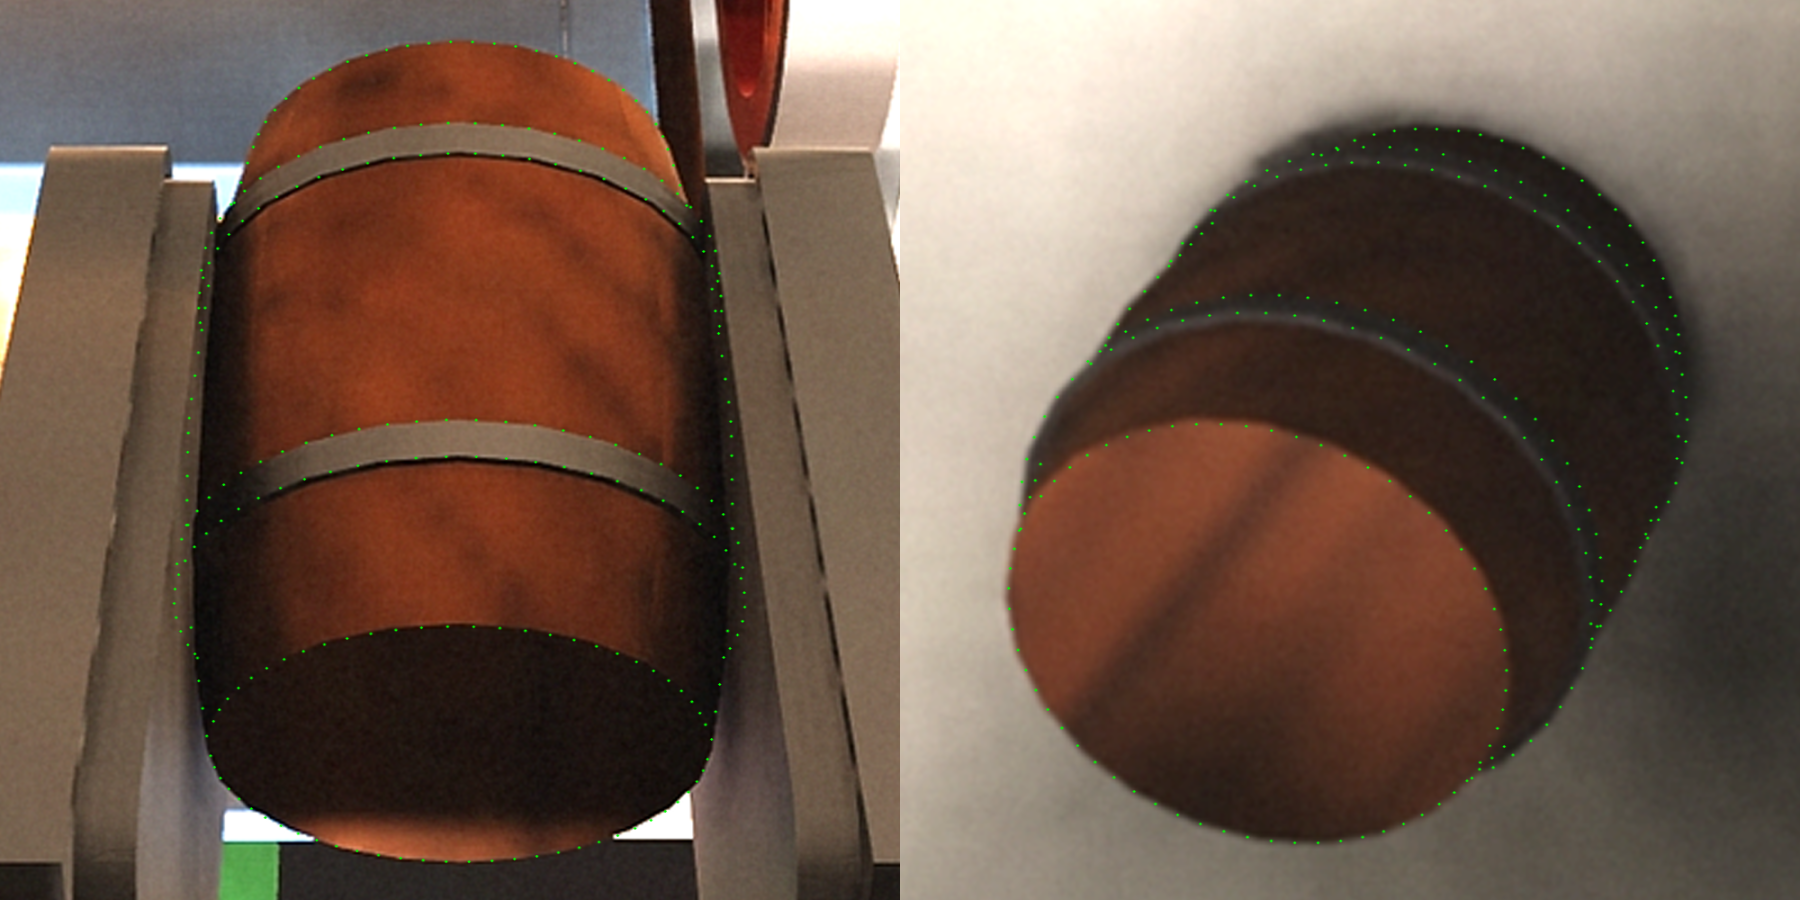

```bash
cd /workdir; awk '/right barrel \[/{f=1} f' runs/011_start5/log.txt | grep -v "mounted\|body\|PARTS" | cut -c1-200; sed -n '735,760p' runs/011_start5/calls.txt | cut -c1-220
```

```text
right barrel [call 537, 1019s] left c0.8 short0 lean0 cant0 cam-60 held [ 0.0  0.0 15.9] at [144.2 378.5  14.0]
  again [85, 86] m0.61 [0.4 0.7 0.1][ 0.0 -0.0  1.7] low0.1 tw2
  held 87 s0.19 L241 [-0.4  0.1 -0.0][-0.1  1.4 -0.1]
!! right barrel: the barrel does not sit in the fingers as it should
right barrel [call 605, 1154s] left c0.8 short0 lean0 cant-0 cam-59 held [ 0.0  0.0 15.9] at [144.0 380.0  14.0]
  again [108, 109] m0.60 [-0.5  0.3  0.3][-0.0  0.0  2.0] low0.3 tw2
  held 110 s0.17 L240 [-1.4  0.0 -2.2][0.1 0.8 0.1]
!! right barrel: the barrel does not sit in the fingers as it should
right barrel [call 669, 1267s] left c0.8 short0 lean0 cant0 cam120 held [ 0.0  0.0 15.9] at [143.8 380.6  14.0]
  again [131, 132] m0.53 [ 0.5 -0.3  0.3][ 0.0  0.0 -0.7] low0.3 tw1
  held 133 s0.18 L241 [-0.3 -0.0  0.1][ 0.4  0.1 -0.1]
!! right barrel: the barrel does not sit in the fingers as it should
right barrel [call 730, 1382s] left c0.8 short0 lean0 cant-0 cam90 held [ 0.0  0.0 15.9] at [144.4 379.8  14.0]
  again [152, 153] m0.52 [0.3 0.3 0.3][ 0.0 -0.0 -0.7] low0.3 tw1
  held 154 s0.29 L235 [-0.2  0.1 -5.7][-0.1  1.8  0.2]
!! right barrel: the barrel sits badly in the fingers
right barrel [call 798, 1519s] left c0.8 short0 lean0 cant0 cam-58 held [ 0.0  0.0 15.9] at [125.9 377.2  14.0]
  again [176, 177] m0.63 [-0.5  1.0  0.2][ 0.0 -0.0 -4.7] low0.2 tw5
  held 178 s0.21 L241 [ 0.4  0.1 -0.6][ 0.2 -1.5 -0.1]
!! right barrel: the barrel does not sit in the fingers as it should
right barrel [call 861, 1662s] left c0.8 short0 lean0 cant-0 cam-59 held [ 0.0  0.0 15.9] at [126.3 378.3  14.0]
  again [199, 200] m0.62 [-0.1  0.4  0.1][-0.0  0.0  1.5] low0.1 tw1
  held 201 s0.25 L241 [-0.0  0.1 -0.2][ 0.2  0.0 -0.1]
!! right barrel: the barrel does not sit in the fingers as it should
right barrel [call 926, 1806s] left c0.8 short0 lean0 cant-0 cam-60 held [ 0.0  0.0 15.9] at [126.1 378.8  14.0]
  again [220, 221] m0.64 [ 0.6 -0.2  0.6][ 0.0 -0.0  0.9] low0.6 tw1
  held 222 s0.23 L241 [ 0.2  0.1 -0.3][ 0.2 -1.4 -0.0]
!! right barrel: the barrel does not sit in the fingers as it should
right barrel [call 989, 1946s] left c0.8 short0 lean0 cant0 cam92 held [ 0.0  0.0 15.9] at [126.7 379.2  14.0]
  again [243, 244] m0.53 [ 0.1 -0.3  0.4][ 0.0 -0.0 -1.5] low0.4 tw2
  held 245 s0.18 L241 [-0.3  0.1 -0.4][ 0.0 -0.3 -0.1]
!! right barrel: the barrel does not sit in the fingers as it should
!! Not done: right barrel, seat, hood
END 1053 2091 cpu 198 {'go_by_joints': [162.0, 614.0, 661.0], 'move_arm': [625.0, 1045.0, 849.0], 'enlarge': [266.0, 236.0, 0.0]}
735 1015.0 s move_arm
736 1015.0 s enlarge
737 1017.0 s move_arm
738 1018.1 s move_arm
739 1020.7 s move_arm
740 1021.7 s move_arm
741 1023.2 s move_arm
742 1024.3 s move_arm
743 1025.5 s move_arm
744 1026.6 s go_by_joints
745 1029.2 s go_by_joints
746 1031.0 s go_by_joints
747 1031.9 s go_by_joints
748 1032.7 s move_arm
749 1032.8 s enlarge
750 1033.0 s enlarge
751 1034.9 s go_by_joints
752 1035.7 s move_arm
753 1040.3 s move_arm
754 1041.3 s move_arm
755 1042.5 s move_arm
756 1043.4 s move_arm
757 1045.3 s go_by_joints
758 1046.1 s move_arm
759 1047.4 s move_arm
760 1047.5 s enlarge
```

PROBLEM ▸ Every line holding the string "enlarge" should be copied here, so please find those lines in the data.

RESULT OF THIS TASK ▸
END 1053 2091 cpu 198 {'go_by_joints': [162.0, 614.0, 661.0], 'move_arm': [625.0, 1045.0, 849.0], 'enlarge': [266.0, 236.0, 0.0]}
736 1015.0 s enlarge
749 1032.8 s enlarge
750 1033.0 s enlarge
760 1047.5 s enlarge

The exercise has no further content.